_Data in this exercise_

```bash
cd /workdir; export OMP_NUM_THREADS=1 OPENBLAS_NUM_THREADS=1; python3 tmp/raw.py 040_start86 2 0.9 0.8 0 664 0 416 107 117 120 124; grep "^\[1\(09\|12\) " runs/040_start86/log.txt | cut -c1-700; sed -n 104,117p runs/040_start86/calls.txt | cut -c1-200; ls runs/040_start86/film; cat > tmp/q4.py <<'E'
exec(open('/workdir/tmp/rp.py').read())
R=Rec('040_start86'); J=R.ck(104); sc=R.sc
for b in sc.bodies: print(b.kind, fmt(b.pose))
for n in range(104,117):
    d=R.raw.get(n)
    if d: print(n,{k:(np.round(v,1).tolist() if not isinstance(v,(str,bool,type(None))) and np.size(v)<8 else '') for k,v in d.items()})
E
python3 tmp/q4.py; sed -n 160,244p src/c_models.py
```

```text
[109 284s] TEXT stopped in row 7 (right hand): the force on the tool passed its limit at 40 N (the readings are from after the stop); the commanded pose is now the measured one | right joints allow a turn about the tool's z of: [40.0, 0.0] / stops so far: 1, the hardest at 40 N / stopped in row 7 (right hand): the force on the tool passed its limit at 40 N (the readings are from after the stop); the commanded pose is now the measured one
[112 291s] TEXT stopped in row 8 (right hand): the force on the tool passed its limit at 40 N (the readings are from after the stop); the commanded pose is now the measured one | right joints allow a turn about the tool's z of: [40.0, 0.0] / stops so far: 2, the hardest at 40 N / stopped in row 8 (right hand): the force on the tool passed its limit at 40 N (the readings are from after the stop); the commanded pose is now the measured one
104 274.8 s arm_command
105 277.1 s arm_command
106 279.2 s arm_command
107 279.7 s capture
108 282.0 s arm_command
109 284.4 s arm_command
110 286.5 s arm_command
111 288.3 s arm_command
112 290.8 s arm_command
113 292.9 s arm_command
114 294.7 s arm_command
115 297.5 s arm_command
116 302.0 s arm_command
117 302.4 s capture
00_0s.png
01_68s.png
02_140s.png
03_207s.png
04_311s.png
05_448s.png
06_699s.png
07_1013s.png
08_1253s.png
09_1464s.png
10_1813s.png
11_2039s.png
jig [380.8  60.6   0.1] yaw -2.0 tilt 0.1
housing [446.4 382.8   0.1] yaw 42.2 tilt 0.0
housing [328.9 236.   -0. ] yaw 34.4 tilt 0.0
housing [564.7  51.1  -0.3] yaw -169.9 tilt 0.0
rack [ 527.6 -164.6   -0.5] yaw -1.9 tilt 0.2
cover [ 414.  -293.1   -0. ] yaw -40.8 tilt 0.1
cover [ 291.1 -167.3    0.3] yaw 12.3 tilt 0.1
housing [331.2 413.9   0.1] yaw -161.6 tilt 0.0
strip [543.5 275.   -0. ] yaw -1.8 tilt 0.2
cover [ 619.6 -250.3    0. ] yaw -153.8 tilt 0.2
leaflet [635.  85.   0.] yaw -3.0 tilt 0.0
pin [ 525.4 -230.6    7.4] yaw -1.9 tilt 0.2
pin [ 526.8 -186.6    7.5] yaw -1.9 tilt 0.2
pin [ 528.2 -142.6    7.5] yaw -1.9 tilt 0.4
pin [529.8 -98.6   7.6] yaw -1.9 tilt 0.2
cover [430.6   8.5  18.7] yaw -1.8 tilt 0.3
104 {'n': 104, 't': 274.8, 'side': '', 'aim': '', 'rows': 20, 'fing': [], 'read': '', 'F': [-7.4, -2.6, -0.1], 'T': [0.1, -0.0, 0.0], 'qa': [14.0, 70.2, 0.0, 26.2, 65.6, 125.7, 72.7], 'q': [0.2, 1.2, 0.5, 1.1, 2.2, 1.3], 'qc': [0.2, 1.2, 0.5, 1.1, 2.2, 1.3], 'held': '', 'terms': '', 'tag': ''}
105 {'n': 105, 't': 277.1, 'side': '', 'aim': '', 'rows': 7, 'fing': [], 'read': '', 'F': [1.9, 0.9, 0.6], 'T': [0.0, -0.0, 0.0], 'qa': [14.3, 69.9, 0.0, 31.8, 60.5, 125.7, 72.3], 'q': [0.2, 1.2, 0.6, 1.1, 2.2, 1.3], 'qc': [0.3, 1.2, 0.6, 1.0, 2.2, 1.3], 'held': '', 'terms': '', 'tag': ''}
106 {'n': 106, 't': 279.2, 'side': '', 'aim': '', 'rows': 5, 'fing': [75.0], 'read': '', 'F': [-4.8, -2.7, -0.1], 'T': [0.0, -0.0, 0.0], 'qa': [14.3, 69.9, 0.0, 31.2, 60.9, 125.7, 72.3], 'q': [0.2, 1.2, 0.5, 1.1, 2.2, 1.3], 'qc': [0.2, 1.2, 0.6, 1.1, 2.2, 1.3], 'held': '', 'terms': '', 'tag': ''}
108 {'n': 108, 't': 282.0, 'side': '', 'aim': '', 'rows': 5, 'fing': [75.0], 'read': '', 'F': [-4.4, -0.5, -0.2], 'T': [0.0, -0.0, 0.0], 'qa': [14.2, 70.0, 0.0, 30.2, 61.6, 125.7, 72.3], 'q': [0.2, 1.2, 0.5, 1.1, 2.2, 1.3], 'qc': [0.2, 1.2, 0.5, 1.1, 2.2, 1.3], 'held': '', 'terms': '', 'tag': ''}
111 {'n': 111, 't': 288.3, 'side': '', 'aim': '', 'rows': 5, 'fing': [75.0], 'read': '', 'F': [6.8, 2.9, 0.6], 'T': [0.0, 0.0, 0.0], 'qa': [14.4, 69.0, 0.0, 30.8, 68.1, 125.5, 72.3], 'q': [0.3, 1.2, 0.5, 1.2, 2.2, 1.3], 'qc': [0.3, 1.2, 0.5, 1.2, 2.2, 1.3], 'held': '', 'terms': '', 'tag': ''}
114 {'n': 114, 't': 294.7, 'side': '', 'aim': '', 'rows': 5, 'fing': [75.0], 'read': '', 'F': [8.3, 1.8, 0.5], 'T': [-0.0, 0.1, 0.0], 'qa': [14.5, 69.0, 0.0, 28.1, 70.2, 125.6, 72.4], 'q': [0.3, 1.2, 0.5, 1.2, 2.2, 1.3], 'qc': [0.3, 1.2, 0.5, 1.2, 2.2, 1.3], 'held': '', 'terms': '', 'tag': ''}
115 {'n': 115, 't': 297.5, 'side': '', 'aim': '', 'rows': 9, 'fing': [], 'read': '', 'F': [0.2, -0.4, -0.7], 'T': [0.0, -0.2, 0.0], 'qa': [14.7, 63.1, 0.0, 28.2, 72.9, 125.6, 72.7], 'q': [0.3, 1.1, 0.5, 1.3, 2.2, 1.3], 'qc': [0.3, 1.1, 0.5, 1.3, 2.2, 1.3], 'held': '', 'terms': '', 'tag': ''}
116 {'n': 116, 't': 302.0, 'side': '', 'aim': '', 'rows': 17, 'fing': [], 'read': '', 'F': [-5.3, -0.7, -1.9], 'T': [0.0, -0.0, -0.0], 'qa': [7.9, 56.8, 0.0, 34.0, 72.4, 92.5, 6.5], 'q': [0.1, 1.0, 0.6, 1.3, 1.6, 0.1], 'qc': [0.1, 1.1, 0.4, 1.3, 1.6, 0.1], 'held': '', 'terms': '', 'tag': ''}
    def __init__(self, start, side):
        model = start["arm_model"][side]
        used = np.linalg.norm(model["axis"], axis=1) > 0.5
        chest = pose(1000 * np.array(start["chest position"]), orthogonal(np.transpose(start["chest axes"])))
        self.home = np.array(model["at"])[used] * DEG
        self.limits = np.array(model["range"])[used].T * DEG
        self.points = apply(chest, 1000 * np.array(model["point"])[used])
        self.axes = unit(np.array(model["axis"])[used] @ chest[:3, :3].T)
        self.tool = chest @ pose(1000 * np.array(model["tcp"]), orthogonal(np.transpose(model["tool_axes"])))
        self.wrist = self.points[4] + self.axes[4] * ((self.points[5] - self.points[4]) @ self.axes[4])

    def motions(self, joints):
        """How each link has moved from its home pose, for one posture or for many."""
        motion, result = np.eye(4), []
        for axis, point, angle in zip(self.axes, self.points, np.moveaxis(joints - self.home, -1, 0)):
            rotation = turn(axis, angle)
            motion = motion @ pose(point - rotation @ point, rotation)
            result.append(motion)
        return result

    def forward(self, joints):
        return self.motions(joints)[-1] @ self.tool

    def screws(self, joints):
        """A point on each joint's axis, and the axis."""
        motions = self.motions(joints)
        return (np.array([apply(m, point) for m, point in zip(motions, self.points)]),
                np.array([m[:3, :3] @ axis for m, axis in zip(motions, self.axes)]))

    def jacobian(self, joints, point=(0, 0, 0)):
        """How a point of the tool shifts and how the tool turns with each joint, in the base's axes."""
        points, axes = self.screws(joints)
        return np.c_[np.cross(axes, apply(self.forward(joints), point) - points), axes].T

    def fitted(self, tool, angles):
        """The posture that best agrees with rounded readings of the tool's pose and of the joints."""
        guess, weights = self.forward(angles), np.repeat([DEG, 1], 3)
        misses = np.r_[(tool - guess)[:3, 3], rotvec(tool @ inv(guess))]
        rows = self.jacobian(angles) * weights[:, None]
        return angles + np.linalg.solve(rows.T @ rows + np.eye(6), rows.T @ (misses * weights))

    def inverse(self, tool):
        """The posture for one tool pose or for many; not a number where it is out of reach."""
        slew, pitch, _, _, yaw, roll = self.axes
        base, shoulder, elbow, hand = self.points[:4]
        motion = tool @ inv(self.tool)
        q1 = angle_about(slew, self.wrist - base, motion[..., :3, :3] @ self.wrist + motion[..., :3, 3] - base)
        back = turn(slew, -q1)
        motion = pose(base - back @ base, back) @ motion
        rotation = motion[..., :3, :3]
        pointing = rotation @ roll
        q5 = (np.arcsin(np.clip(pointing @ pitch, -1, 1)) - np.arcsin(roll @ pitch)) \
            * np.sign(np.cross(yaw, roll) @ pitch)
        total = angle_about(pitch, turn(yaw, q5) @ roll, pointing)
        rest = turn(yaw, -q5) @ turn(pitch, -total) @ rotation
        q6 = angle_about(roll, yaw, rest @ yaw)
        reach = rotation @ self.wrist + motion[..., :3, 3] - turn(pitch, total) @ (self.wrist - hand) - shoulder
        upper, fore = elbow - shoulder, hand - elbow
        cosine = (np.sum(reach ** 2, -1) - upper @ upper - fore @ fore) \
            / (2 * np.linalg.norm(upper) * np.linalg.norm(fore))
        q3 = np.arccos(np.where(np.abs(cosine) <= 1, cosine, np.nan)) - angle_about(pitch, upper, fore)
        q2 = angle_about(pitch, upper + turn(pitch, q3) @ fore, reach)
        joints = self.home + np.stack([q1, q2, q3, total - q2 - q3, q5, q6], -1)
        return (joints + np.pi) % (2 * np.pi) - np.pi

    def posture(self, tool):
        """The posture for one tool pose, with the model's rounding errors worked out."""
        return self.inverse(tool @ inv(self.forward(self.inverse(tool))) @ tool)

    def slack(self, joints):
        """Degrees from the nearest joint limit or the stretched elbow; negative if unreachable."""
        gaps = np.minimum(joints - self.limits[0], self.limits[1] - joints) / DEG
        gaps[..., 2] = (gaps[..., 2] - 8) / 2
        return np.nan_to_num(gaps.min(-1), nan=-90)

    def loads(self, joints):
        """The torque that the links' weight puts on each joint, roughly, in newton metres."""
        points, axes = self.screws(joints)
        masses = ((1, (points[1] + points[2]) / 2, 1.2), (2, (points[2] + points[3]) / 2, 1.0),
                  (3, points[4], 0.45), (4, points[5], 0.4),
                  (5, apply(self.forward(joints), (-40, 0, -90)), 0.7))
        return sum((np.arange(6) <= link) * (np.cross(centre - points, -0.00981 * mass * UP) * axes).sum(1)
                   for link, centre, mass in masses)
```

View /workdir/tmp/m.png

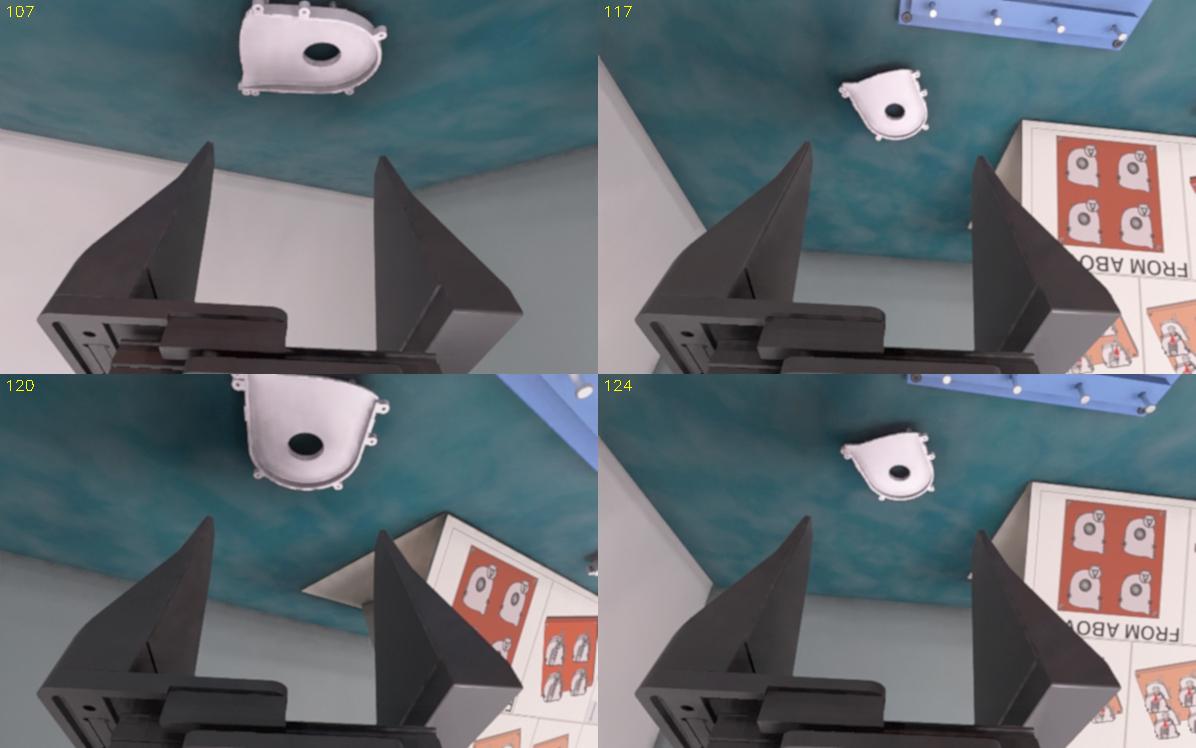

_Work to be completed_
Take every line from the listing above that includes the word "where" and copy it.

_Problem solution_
        """The posture for one tool pose or for many; not a number where it is out of reach."""
        q3 = np.arccos(np.where(np.abs(cosine) <= 1, cosine, np.nan)) - angle_about(pitch, upper, fore)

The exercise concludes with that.